Neal Morse "One" (Inside Out, VÖ: 01.11.2004)

Zuerst dachten alle, er sei futsch, als er seine Combo Spocks Beard verließ. Doch nun stellt sich heraus, dass dieser Schritt eher Befreiung als Flucht war. Neal Morse fand schon auf "Testimony" zu neuer, hoher Qualität - "One" schlägt den Vorgänger lässig um Längen!
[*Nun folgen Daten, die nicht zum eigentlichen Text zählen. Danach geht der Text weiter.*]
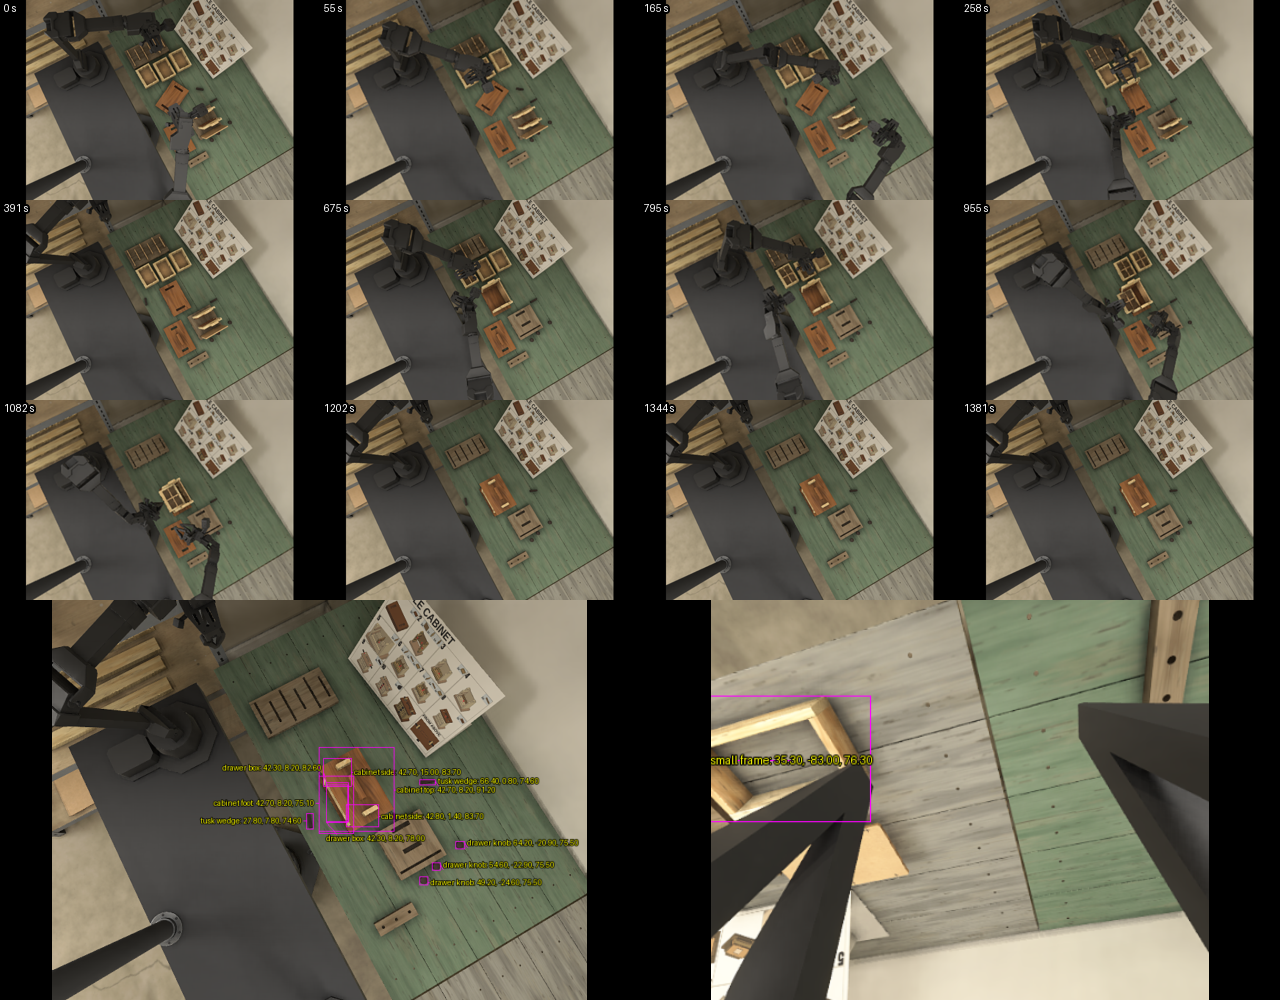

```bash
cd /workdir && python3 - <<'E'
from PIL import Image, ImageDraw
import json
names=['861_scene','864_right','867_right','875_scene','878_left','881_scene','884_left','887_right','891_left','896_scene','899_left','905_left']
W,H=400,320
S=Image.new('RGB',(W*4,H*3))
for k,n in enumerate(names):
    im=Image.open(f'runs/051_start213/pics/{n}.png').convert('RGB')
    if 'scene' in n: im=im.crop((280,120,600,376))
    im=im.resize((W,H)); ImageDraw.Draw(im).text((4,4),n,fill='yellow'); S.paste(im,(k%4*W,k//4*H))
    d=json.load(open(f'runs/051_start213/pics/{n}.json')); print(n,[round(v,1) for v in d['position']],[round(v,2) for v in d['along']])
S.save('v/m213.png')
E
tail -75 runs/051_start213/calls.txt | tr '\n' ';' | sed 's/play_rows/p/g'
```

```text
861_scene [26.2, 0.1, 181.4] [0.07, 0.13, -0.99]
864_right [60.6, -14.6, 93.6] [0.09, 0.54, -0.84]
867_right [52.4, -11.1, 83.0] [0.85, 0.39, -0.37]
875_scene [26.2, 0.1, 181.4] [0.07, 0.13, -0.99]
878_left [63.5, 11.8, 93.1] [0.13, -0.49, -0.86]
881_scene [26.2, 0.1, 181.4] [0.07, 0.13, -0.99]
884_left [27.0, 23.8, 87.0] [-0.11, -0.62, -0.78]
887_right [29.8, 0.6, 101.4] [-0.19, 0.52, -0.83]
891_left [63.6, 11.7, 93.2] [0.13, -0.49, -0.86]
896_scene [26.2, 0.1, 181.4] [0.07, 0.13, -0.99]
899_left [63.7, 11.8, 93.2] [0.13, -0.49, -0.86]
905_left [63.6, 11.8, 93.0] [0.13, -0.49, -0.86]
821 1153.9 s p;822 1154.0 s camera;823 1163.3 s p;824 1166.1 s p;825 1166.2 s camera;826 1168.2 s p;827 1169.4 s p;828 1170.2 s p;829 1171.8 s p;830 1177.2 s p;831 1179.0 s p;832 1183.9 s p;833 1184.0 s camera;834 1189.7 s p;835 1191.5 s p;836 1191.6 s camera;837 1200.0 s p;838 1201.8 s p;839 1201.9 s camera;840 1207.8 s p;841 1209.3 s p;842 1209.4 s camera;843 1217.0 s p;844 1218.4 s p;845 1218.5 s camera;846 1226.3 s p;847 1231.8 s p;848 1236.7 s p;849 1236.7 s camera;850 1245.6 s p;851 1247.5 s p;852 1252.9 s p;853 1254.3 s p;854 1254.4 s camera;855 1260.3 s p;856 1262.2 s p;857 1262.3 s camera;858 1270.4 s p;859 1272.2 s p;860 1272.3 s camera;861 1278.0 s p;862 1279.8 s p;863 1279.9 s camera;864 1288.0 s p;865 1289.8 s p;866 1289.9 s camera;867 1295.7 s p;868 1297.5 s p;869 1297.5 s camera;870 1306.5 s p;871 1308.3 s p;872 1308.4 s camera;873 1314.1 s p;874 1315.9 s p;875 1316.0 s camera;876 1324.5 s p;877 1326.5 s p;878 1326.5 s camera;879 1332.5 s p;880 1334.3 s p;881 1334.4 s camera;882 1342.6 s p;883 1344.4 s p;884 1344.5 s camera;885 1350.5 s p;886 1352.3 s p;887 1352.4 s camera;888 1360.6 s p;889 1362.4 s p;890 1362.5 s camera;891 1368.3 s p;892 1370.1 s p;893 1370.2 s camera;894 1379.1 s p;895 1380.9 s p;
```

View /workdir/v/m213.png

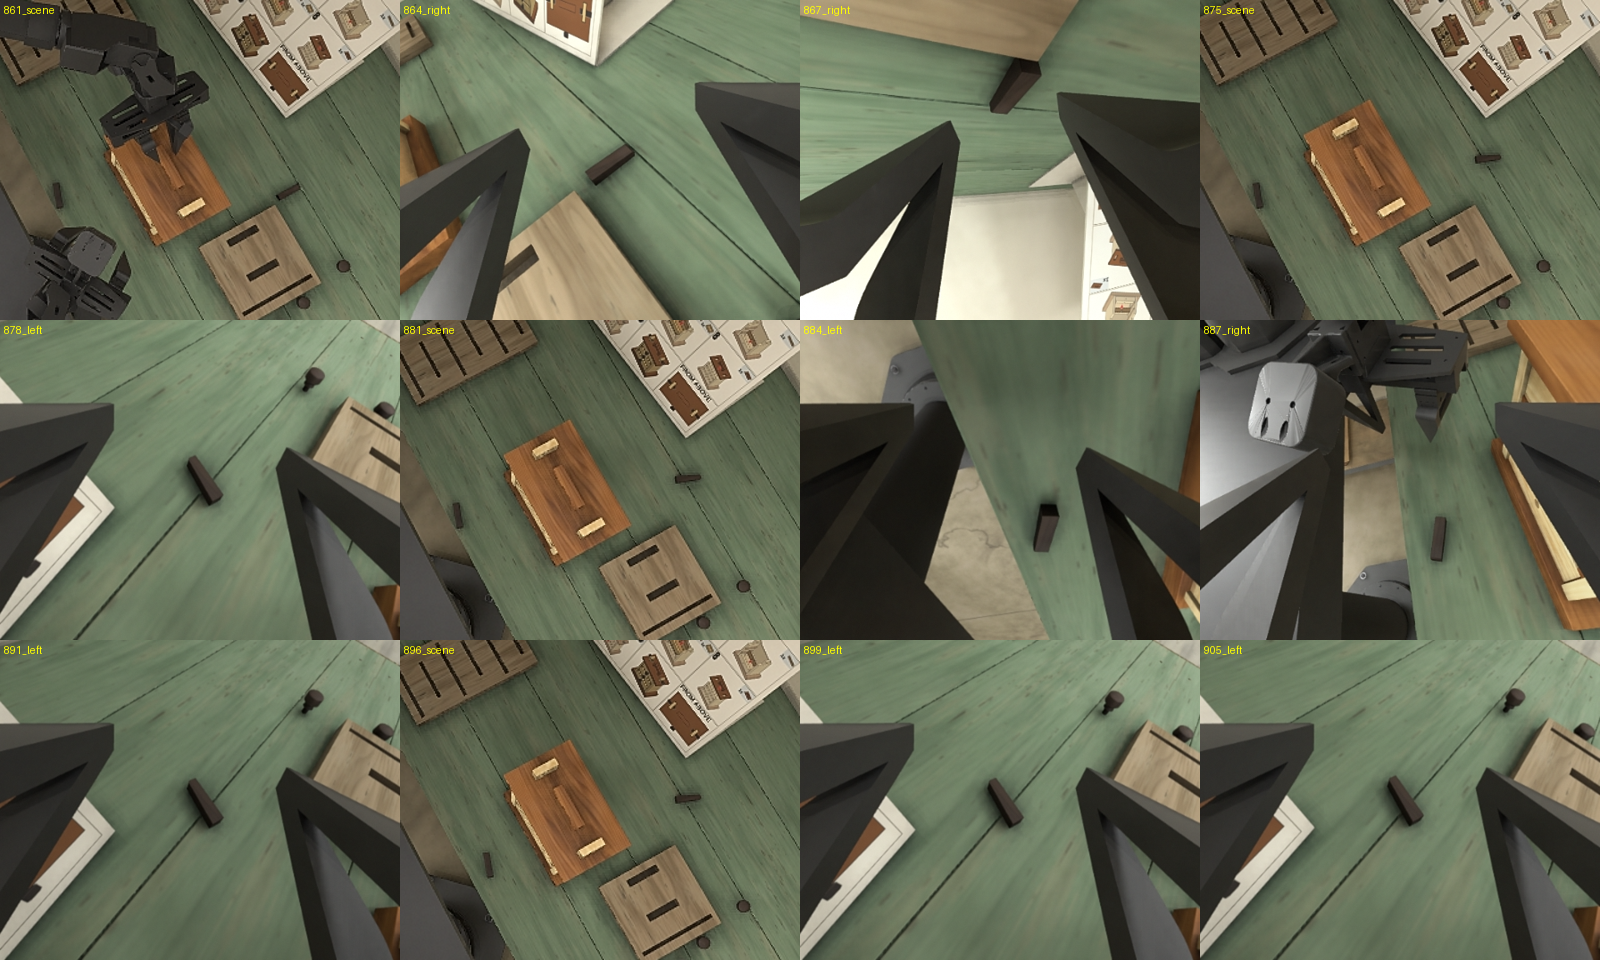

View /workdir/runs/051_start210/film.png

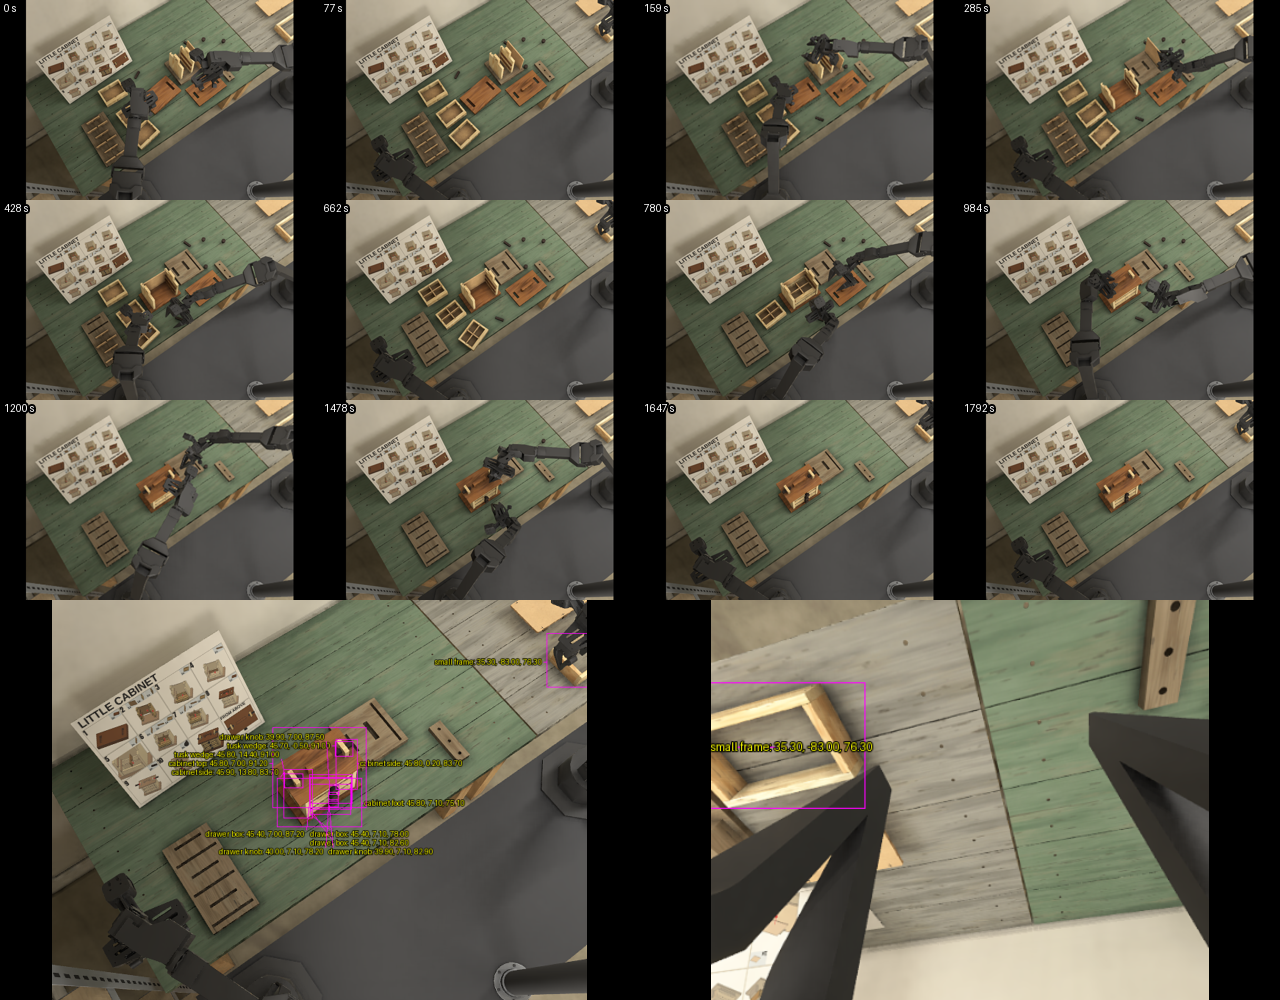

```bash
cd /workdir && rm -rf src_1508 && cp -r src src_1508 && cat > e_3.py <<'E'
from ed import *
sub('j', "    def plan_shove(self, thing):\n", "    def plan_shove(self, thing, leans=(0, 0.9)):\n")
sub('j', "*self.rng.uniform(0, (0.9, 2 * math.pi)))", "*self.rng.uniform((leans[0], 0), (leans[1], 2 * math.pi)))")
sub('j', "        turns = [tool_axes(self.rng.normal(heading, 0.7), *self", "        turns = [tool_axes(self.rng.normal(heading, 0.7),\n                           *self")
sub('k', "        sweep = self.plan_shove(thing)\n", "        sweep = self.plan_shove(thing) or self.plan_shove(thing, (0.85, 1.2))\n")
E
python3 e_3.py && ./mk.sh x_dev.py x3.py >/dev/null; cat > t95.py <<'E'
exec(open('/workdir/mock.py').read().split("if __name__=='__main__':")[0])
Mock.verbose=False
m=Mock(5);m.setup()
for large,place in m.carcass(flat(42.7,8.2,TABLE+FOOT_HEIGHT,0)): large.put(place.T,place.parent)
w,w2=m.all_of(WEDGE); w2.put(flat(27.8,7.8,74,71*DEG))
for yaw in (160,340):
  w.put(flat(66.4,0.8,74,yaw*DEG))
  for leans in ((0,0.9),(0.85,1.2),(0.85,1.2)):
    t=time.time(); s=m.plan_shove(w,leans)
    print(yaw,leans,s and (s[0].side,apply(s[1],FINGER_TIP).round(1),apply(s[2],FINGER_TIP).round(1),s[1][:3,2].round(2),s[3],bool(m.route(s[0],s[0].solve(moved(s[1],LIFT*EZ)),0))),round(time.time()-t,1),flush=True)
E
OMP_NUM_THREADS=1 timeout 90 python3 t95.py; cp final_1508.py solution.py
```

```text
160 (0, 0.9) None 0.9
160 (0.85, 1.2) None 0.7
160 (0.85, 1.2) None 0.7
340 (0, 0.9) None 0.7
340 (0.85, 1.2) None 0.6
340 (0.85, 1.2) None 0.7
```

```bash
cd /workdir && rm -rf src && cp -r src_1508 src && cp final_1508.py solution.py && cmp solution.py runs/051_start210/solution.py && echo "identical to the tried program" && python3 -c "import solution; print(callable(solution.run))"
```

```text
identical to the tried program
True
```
Sicher hatte Neal Morse nichts Böses im Sinn, als er der Band, die er selbst stark geprägt hatte, den Rücken kehrte. Der Schritt war notwendig geworden. Spocks Beard wären zu "One" nie in der Lage gewesen, der stilistische Gürtel war schon zu eng, der bandtypische Klang festgefahren und vor allem hatte die Band in den letzten Jahren sehr an der Kommerzschraube gedreht, was ihnen Erfolg einbrachte, "One" aber wie ihre letzten Alben zu einem Popwerk gemacht hätte.
Neal Morse (key, g, voc) hat seinen Kumpel Mike Portnoy (dr) von Dream Theater angerufen und als Bassisten Randy George geordert. Abgesehen von Bass und Schlagzeug hat Neal Morse mal wieder alles selbst gemacht: Songs schreiben, Instrumente spielen, arrangieren, produzieren, … Was bei manchem anderen Musiker voll in die Hose geht, offenbart hier das Genie. Neal Morse ist ein begnadeter Musiker mit Herz und Seele.
"One" hat die Qualität zum Klassiker. So genial und überzeugend klangen Genesis, YES und Gentle Giant in ihrer besten Zeit. Von jedem dieser Vorbilder hat Neal typische stilistische Merkmale als Inspiration in seinen eigenen Klangkosmos verwoben. "One" mit seinen 79.57 Minuten ist eine Ode an den klassischen Progressive Rock, ein Geschenk an jeden Rockfreak, ein Meisterwerk.
Das Konzeptwerk behandelt die biblische Geschichte vom verlorenen Sohn. Doch längst werden die 8 Songs der CD nicht nur von endlosen Lyrics bestimmt. Hier gibt es fabelhafte und lange instrumentale Ausflüge mit Tiefgang und einer hinreißenden Überraschungsflut. Immer wieder setzt Neal zu neuen Ideen an, so vielschichtig und ja, wunderbar, war seine Musik lange nicht mehr. Vielleicht hat er erst jetzt sein Meisterwerk eingespielt.
"One" ist Progressive Rock der feinsten Schule. Dass solche Arbeit heute noch möglich ist, zeigt, dass Musik keine Ende hat und dass es Musiker gibt, die nicht zu Beginn der 1970er Jahre Platten einspielen mussten, um den Horizont progressiver Musik zu erweitern. "One" ist ein Muss.